Любимой здешней добродетелью была стойкость. Не дрогнуть от боли, не спасовать перед трудностями – таков был идеал местных жителей. Так, мужчина рассказывал:
– Он говорит, мол, эту пшеницу надо убрать до ночи, а то дождь собирается. Но мы не дрогнули, не! Последний тюк увезли к полуночи. Я едва домой доплелся, но мы не дрогнули. Сделали дело!
Или:
– Гляжу, бык прет на меня, голову уже опустил. Но я не дрогнул. Выломал из забора рейку и пошел на него. А он-то дрогнул. Дрогнул!
Или женщина сообщала:
– Я просидела у постели моей бедной старой матушки шесть ночей подряд, не раздеваясь. Но я не дрогнула и отстояла ее, и она выкарабкалась, потому что тоже не дрогнула.
А молодая жена после своих первых родов спрашивала повитуху:
– Я же не дрогнула, верно? О, я очень надеюсь, что не дрогнула.
Ферма была большая и простиралась далеко за границы прихода; по сути, сначала было несколько ферм, которые ранее арендовали по отдельности, но потом объединили в одну, и теперь здесь хозяйствовал богатый старик, обитавший в фермерском доме Тюдоровской эпохи. Луга вокруг усадьбы годились для выпаса ломовых лошадей, а также скота, предназначенного на убой, и пары дойных коров, которые снабжали семью фермера и его ближайших соседей маслом и молоком. Несколько полей были отведены под покосы, на корм скоту выращивали также люцерну и рожь, которые убирали зелеными. Оставшиеся земли были пахотными, на них выращивали зерновые, главным образом пшеницу, и корнеплоды.
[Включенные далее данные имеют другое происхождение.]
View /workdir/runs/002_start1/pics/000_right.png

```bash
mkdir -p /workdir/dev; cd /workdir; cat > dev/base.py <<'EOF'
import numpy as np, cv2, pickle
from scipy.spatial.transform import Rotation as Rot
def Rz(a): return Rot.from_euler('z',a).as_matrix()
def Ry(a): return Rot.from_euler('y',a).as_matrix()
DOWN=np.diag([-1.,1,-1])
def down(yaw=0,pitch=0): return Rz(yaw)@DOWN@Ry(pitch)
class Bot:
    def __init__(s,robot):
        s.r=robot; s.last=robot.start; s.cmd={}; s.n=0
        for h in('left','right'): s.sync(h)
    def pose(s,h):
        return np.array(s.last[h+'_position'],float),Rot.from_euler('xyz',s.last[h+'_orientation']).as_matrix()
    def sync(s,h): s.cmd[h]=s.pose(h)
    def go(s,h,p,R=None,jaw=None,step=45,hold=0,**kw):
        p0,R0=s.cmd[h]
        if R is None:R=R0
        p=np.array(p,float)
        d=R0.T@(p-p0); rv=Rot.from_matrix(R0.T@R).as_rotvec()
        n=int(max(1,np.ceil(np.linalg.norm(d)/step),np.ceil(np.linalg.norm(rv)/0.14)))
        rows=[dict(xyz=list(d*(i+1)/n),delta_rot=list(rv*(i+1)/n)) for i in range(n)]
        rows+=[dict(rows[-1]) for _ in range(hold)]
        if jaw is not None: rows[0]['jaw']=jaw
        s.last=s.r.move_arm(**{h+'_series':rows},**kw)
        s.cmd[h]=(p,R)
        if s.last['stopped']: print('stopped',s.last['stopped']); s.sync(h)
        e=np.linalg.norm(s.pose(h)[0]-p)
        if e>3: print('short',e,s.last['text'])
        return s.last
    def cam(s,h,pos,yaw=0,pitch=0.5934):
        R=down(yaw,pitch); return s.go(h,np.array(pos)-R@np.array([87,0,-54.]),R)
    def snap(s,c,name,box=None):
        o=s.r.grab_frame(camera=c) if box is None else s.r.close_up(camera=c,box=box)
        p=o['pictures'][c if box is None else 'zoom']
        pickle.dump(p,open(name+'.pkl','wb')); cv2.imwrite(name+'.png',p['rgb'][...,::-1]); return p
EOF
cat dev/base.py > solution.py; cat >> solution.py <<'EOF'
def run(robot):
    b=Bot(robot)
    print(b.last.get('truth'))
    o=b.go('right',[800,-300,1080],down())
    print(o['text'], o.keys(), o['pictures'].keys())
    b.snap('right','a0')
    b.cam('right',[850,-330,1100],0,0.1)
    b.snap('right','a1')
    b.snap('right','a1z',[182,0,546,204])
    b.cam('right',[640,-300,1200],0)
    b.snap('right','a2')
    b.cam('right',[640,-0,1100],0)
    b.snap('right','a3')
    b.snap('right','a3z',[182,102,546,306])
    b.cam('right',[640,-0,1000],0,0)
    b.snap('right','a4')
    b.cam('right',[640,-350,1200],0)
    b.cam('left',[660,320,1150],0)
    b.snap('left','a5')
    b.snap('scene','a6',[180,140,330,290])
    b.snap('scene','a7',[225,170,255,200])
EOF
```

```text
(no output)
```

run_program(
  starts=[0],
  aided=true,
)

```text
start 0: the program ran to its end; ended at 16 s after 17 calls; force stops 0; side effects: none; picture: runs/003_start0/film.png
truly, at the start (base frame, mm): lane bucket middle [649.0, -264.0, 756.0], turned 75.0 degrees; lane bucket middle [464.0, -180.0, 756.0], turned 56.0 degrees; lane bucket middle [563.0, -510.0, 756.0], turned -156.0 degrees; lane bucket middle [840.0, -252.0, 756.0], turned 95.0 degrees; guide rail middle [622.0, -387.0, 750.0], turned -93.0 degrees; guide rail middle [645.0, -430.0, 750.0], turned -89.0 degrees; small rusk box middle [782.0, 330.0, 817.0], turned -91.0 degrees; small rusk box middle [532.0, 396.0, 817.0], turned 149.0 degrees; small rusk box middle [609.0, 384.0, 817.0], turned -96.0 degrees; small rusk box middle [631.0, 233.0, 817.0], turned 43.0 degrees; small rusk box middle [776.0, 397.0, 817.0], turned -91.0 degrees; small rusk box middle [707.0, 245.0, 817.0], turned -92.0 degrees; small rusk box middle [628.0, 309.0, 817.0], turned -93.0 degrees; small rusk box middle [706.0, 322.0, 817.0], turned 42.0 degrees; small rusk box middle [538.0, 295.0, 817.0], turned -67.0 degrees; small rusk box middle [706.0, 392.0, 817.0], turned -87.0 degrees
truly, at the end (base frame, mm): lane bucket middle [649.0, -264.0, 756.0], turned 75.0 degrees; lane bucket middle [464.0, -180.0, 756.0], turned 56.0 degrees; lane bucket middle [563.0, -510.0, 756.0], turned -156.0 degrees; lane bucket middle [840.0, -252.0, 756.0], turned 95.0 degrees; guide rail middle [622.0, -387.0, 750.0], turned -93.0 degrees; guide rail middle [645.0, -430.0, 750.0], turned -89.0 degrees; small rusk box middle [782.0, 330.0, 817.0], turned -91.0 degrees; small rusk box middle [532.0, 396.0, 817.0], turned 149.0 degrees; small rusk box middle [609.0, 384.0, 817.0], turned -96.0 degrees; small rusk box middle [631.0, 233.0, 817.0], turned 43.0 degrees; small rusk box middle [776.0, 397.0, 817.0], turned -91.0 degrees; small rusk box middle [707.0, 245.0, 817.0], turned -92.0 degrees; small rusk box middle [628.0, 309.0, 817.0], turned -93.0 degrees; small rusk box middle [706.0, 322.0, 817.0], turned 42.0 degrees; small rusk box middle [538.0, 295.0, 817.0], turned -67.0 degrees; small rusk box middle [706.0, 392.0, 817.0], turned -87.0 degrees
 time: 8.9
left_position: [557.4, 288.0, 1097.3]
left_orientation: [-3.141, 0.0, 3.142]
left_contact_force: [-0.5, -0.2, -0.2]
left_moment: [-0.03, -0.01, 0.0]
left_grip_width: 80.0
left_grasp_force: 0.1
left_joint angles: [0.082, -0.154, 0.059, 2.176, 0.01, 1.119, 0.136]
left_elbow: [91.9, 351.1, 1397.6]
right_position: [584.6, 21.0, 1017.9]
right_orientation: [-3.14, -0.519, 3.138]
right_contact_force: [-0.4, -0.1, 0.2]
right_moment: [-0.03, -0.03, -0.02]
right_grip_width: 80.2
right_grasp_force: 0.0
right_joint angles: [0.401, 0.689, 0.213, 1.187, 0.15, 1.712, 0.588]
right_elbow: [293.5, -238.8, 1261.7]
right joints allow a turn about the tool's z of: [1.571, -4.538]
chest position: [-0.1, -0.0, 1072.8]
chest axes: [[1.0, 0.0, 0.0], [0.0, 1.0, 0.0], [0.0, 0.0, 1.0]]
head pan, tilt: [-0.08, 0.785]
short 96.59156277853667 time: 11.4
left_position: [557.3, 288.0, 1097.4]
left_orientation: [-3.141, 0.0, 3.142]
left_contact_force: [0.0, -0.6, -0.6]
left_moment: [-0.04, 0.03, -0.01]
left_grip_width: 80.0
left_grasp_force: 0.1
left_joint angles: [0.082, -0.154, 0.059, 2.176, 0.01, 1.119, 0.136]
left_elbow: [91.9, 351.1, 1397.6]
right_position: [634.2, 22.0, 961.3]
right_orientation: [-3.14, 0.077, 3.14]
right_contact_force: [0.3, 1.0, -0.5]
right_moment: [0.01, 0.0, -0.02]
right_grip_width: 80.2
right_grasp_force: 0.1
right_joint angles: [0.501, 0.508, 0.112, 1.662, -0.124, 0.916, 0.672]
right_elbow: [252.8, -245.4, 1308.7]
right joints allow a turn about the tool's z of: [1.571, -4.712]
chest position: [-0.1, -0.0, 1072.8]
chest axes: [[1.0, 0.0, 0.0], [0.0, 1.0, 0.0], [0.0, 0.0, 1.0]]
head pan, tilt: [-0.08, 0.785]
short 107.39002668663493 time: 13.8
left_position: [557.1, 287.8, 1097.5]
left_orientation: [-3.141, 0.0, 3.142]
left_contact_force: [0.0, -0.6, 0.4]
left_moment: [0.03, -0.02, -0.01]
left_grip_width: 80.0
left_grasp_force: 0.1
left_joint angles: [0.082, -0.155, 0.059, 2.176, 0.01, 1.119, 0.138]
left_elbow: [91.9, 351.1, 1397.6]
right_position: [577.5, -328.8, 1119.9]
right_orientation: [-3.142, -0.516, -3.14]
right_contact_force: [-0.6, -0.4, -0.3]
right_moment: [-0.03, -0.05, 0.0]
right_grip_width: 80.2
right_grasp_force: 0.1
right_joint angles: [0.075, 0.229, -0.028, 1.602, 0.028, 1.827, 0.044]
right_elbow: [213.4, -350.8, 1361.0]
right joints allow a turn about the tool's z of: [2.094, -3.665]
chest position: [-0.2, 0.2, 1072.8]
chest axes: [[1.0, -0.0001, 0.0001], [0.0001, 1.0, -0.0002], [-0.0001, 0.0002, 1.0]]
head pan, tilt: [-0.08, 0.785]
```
Фермерский дом окружали хозяйственные постройки: конюшни для огромных косматых ломовых лошадей, сеновалы с широкими и высокими дверями, чтобы в них мог проехать воз с сеном, навесы для желто-голубых фермерских фургонов, зернохранилища с наружными лестницами, сараи для хранения жмыха, компоста и сельскохозяйственных орудий. В сенном дворе на каменных подпорках стояли высокие, островерхие, искусно связанные стога; маслодельня, хотя и небольшая, содержалась в образцовом состоянии; здесь в избытке имелось все, что необходимо или желательно для хорошего хозяйства.
Работников также принимали в избытке. Само собой разумелось, что окончивших школу мальчиков сразу возьмут на ферму; и ни одному отставному солдату или женившемуся переселенцу ни разу не отказали в месте. Как говаривал фермер, лишние руки ему никогда не помешают, ведь рабочая сила была дешевой, а вся земля до последнего дюйма возделывалась.